Unsupervised Deep Video Denoising
This work is significant for researchers and practitioners in fields like microscopy where obtaining clean video data for supervised training is often impossible, enabling the use of deep learning for denoising in these challenging scenarios.
The paper proposes an Unsupervised Deep Video Denoiser (UDVD), a CNN that can be trained solely on noisy video data, addressing the common problem of unavailable clean videos in applications like microscopy. UDVD achieves performance comparable to supervised state-of-the-art methods, even when trained on a single short noisy video.

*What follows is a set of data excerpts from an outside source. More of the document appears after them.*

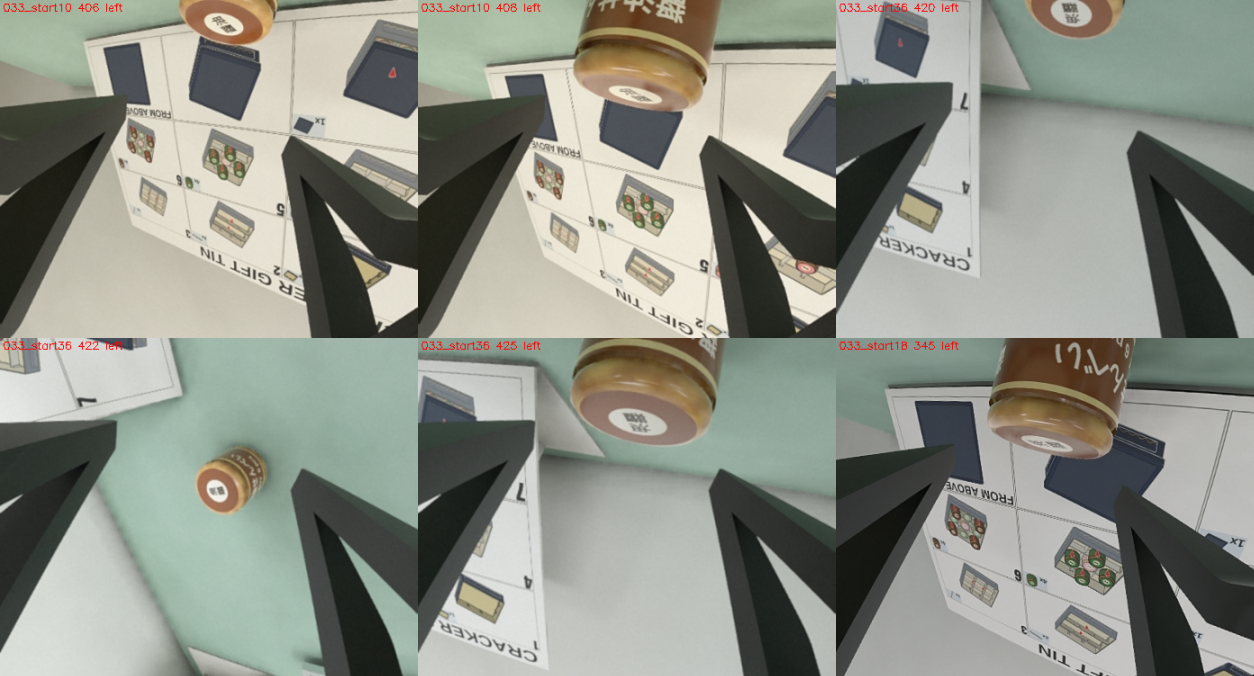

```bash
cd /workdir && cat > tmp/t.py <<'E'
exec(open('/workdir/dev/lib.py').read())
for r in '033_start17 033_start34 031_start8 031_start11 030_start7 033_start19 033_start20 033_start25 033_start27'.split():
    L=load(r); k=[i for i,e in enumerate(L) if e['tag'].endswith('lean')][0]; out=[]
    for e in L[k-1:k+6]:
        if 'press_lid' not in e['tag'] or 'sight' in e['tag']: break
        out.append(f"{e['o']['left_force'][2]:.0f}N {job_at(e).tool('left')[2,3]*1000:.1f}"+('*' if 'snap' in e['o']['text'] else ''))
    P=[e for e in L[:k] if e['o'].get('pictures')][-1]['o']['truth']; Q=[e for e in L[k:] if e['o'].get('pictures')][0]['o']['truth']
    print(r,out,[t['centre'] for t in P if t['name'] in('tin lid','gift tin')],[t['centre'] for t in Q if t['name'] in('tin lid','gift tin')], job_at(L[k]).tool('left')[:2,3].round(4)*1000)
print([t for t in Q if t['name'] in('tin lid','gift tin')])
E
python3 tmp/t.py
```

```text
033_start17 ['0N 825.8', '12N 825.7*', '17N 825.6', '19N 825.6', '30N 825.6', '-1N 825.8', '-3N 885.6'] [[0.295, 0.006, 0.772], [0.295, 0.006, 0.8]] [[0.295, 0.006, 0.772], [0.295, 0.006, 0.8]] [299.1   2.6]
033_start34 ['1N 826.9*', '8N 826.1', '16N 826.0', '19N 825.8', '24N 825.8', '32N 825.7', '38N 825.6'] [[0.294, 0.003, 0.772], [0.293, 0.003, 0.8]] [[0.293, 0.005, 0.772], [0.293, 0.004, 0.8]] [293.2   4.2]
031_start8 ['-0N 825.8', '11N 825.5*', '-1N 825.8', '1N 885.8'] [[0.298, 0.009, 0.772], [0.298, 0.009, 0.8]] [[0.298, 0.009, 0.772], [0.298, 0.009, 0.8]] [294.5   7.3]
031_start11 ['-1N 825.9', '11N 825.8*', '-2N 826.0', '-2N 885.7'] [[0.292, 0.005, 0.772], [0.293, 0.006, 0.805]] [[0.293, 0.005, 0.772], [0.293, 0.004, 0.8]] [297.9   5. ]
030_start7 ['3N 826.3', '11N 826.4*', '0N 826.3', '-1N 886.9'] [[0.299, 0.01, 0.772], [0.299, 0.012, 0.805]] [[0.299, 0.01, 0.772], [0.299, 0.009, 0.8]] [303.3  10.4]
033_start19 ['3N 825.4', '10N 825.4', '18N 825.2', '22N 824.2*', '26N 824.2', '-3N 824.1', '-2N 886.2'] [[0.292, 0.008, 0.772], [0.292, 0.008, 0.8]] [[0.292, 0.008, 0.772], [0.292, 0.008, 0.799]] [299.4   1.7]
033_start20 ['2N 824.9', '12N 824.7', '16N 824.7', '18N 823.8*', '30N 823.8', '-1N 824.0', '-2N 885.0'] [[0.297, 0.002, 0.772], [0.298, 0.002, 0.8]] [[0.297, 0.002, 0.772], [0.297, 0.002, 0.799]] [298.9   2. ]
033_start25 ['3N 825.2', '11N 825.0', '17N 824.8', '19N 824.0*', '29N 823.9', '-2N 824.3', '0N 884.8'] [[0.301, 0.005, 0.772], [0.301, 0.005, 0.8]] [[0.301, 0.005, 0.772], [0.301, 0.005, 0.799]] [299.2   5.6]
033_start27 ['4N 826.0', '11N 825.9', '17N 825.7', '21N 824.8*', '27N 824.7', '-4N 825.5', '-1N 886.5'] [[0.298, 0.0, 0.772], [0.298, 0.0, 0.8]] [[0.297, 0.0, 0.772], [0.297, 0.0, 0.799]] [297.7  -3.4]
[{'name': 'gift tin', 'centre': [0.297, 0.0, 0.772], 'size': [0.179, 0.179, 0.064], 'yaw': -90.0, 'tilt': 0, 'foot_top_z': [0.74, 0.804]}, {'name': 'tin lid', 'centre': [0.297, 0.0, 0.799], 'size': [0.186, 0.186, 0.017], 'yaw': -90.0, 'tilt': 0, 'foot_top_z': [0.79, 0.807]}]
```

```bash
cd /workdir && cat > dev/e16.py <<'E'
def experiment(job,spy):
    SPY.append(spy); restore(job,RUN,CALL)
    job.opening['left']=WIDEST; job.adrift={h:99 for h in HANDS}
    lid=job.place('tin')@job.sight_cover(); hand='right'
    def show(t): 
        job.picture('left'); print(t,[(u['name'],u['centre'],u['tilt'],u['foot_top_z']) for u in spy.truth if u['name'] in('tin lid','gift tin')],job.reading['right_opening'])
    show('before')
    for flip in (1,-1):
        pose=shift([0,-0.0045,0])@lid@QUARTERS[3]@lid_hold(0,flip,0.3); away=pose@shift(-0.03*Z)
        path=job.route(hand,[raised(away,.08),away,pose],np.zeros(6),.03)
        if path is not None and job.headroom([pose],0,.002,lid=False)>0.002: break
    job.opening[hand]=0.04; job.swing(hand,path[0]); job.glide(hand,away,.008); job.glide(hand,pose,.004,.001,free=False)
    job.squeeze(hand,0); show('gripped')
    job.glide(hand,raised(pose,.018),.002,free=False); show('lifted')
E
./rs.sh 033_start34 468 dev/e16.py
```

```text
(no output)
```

Deep convolutional neural networks (CNNs) for video denoising are typically trained with supervision, assuming the availability of clean videos. However, in many applications, such as microscopy, noiseless videos are not available. To address this, we propose an Unsupervised Deep Video Denoiser (UDVD), a CNN architecture designed to be trained exclusively with noisy data. The performance of UDVD is comparable to the supervised state-of-the-art, even when trained only on a single short noisy video. We demonstrate the promise of our approach in real-world imaging applications by denoising raw video, fluorescence-microscopy and electron-microscopy data. In contrast to many current approaches to video denoising, UDVD does not require explicit motion compensation. This is advantageous because motion compensation is computationally expensive, and can be unreliable when the input data are noisy. A gradient-based analysis reveals that UDVD automatically adapts to local motion in the input noisy videos. Thus, the network learns to perform implicit motion compensation, even though it is only trained for denoising.